Picture of the Week: Red by Sandra Osip

April 8, 2023

Red, Sandra Osip, wood, paint and tar 2020, 32 x 23 x 8 in.

Sandra Osip is a notable Michigan-born artist. She earned her BS from Wayne State University and her MFA from Cranbrook Academy of Art. Her work has been featured in numerous group and solo exhibitions, including Confluent: Detroit Art and the University Art Collection at the Elaine L. Jacob Gallery at Wayne State in 2022, a solo show at Five Myles Gallery in Brooklyn, New York, in 2015, the Contemporary Sculpture Show at the Chesterwood Museum in Stockbridge, MA in 2005, and the solo show “Part to Part” at the Hill Gallery in Birmingham, MI in 1987, among many more solo and group exhibitions. Osip’s artwork is part of the Karen and Robert Duncan Collection, the Detroit Institute of Arts, Ray-O-Vac Collection, Cranbrook Academy of Art in Bloomfield Hills, MI, and 1st National Bank of Chicago in Chicago, IL. 

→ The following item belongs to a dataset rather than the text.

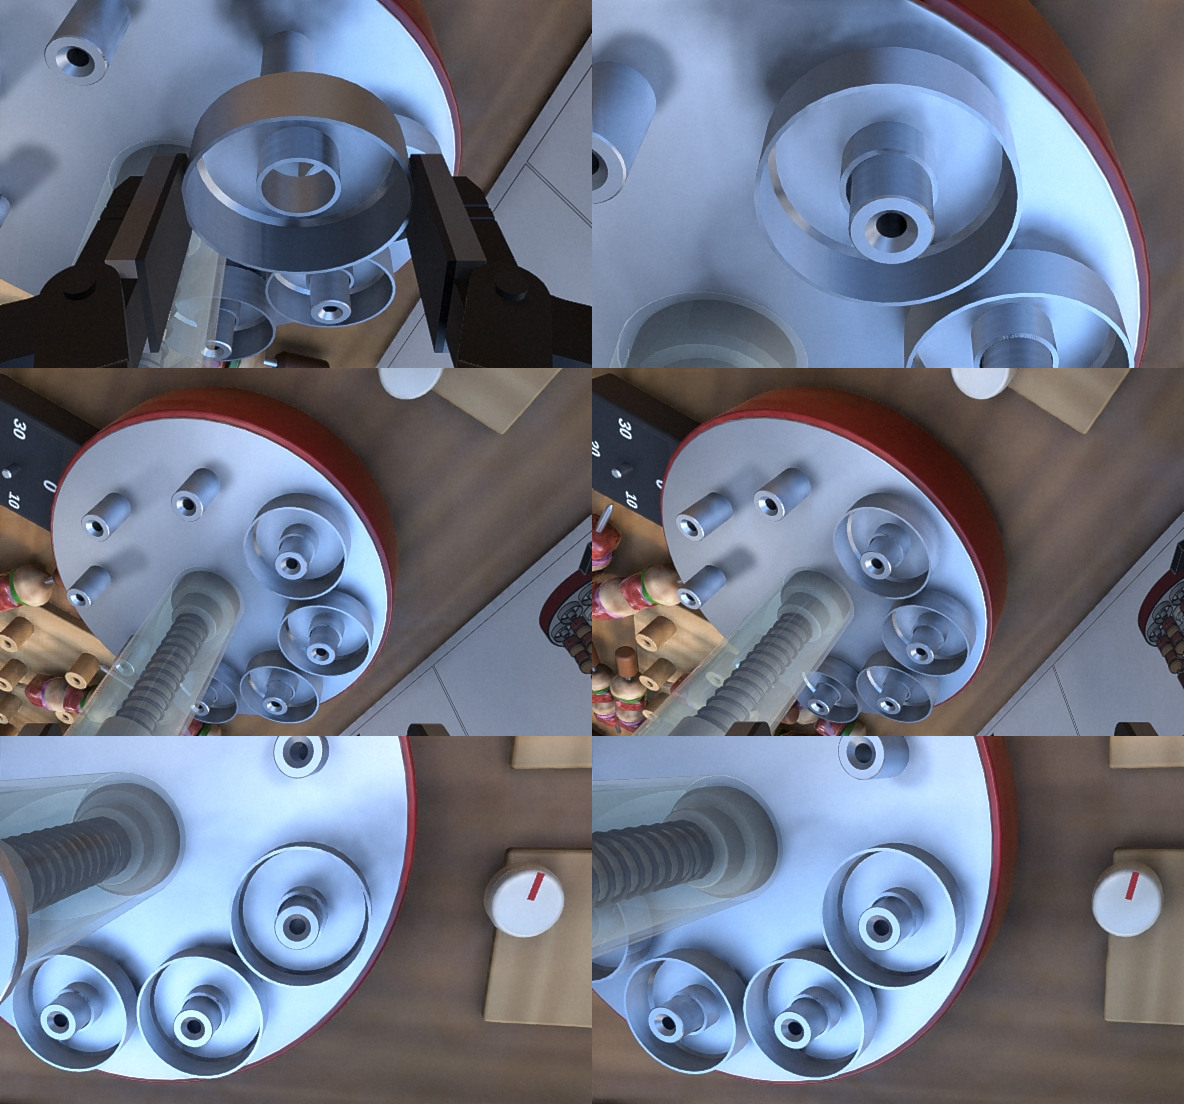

In 1990, Osip moved to New York, where her work was displayed in Tiffany Windows on 5th Avenue and 57th Street “and received a prestigious New York Foundation of Arts Award." She also spent some time in Peterborough, New Hampshire, where she had the MacDowell Colony residency in 1992. Osip returned to Detroit in 2019, where she currently has a studio at the Russell Industrial Center. In addition to the New York Foundation of Arts Award in 1993 and the MacDowell Colony residency 1992, Osip was also the recipient of Artist Fellowships at the Michigan Council of the Arts in 1989 and 1986, 1st place from MCA at the Michigan Sculpture II Show at Southfield Civic Center, 1st place at the Woodend Sculpture Show in Chevy Chase, MD, 2nd place at “Art Quest” in Los Angeles, CA, and a Gold Medal at “International Art Competition” in Los Angeles, CA.  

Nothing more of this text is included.